Kml, DnJ, May -- I have to put my foot down about the vinyl flooring.

Vinyl is bad bad bad for the earth! The production of it, the disposal of it, its whole life cycle, and it off gases into your own lungs.

I know it's cheaper and it's hard to find things that look nice and don't cost a fortune.

Ugh as I was writing this, I got a message from H. I had tried again to get him to go to mediation. He told me he would go only if I started paying him the full monthly ED payment we agreed on before Covid and which I was able to pay by renting out half my apartment. Obviously not an option during a pandemic. I have been sending him $500 a month instead of $2500. Last month sent $1000 because my forbearance got extended.

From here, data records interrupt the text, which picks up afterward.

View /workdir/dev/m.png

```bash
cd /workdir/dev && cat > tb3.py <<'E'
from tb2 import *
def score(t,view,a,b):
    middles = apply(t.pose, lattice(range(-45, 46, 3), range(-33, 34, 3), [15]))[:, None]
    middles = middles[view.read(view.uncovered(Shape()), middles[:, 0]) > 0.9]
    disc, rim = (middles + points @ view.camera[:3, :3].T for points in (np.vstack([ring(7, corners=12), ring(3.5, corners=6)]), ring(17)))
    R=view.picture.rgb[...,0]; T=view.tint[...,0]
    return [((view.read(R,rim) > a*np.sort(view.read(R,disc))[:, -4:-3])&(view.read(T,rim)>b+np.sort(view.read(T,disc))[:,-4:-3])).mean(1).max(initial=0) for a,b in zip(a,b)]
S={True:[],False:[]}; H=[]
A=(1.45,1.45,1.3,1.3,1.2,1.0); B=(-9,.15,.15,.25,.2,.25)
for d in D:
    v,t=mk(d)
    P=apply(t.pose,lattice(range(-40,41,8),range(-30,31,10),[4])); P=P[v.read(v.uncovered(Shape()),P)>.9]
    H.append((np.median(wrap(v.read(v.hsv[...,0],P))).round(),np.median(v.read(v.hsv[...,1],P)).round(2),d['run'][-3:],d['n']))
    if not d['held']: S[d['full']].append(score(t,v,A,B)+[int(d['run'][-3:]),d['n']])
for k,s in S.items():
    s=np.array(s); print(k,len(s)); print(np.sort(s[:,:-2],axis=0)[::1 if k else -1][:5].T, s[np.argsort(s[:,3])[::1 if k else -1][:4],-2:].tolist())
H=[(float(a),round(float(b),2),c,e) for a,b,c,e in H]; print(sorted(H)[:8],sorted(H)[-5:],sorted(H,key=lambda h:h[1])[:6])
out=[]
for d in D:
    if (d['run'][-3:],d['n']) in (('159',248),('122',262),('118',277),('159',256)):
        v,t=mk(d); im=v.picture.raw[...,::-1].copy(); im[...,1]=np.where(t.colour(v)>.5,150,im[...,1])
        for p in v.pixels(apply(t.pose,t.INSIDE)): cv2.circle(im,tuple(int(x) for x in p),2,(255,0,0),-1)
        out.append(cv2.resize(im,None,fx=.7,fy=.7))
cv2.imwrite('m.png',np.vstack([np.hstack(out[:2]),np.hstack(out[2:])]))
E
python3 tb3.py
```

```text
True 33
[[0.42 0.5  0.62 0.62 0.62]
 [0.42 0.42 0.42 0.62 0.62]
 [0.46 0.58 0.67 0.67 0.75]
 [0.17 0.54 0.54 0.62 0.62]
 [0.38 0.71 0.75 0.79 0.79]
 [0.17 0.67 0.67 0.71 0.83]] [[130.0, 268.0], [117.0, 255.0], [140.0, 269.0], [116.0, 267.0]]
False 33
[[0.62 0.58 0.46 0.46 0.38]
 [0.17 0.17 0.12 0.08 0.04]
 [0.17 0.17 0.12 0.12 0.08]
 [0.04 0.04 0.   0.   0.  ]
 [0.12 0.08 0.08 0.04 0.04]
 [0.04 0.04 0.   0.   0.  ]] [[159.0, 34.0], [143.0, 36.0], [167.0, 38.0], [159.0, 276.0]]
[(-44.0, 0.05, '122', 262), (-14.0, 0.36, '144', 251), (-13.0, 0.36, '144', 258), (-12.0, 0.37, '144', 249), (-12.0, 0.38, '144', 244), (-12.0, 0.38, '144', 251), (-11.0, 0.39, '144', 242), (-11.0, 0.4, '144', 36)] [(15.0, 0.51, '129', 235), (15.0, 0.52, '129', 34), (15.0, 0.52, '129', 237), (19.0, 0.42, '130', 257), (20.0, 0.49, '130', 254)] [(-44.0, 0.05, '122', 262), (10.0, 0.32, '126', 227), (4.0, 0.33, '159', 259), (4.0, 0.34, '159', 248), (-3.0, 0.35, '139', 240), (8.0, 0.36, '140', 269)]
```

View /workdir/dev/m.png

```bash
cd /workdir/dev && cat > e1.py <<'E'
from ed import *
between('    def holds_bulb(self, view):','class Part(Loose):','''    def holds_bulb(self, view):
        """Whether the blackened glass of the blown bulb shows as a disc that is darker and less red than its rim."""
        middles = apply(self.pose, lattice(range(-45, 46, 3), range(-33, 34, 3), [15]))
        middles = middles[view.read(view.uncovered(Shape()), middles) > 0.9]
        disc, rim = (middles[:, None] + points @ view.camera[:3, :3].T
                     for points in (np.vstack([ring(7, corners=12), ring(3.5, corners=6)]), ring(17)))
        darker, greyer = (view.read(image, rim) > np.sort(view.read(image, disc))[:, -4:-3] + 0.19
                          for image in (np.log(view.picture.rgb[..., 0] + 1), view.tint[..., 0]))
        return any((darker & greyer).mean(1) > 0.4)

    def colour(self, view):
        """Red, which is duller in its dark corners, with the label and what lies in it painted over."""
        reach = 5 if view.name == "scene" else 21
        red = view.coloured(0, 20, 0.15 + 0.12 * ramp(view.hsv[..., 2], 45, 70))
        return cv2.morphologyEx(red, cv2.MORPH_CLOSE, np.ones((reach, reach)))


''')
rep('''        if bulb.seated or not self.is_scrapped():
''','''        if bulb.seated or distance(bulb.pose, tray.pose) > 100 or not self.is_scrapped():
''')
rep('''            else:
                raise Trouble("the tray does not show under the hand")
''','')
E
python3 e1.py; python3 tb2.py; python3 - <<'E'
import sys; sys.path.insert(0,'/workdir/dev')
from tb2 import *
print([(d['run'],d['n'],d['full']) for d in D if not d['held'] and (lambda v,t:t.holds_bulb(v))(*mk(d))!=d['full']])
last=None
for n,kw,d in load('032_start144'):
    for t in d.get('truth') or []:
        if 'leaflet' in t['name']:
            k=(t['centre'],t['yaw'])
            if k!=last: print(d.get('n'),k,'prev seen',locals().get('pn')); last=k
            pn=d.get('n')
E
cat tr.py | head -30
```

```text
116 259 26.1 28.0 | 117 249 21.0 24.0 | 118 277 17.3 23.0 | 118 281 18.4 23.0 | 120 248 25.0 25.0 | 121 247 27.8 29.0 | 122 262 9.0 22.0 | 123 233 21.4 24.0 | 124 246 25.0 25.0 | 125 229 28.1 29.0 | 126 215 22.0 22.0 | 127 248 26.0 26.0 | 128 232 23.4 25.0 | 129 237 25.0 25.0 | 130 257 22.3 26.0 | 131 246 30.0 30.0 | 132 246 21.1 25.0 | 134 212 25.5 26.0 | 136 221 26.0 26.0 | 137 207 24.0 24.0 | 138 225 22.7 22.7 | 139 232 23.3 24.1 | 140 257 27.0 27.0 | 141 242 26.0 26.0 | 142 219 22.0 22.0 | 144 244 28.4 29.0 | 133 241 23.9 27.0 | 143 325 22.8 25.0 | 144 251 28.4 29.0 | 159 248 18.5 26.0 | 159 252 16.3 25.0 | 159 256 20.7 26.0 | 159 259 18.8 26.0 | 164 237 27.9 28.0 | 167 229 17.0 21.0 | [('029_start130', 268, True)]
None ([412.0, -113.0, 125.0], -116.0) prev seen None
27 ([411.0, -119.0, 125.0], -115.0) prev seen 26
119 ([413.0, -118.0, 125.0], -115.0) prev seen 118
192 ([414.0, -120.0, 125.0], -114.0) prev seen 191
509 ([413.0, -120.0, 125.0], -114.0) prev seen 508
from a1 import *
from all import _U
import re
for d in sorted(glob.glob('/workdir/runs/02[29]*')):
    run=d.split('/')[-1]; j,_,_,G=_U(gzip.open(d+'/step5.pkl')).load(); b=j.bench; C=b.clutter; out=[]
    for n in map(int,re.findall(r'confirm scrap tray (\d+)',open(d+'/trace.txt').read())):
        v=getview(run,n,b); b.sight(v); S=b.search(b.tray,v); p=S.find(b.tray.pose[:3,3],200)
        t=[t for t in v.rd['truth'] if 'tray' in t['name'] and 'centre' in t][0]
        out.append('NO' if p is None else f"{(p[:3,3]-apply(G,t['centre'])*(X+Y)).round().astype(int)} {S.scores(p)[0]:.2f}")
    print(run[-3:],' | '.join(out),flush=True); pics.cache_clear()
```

Keep in mind, I get no child support and filed a petition in family court a couple weeks ago but haven't heard from family court. (My D is in supreme court but the judge doesn't care about kids or child support.) So he said he is filing an emergency motion against me to get me to pay the $2500.

H also claimed our kids on his tax return and so my return got rejected and I have to battle to try to get my refund. I had to report H for tax fraud!!!

He is paying a lawyer $4000 to get me to pay an extra $1500 per month. (Not actually paying. His lawyer is doing all this on spec, will siphon so much of the equity.) And he thinks that the judge will listen to a grown man saying it's an emergency that he gets paid an advance on unsettled ED rather than finding a JOB so he can pay his own rent when he's not even paying child support.

I tried to keep things pretty upbeat, sent him a record of rents (showing a 67% drop compared to 2019) and explaining about forbearance and asking that he find a seasonal job (he is an adjunct prof) so he can cover his own rent and child support. He just wrote back in a fury while I was lecturing you about vinyl, saying "I will not speak even one word to a mediator without the resumption of the court-ordered $2500. I am going to file an emergency motion."

He has a lunchline mentality about court orders. Picks on the ones he likes and ignores the other, always with wrath and self righteous anger. It's so crazy.

But it means that next week I'll have to show up for an emergency hearing and wade through that. I am in court literally at least once a month. We've been referred to trial but never actually went to trial and now there is a huge backlog. I've offered to settle with a downpayment for now and the rest when rents resume and he won't do it, even though he will have to wait for trial. They just keep filing motions against me and the judge never reads them and everyone screams at each other and nothing happens. It's so insane. I try to remember that most of my days I do not have to deal with this, just some days. But ugh it has been ruining my sleep lately. It's like a tapeworm winding its way through my insides. Or a snake with its jaws stuck in my leg and I can't shake it off.


I believe I will see the bounty of the Lord in the land of the living.
Wait for the Lord with courage.
Be stouthearted, and wait for the Lord.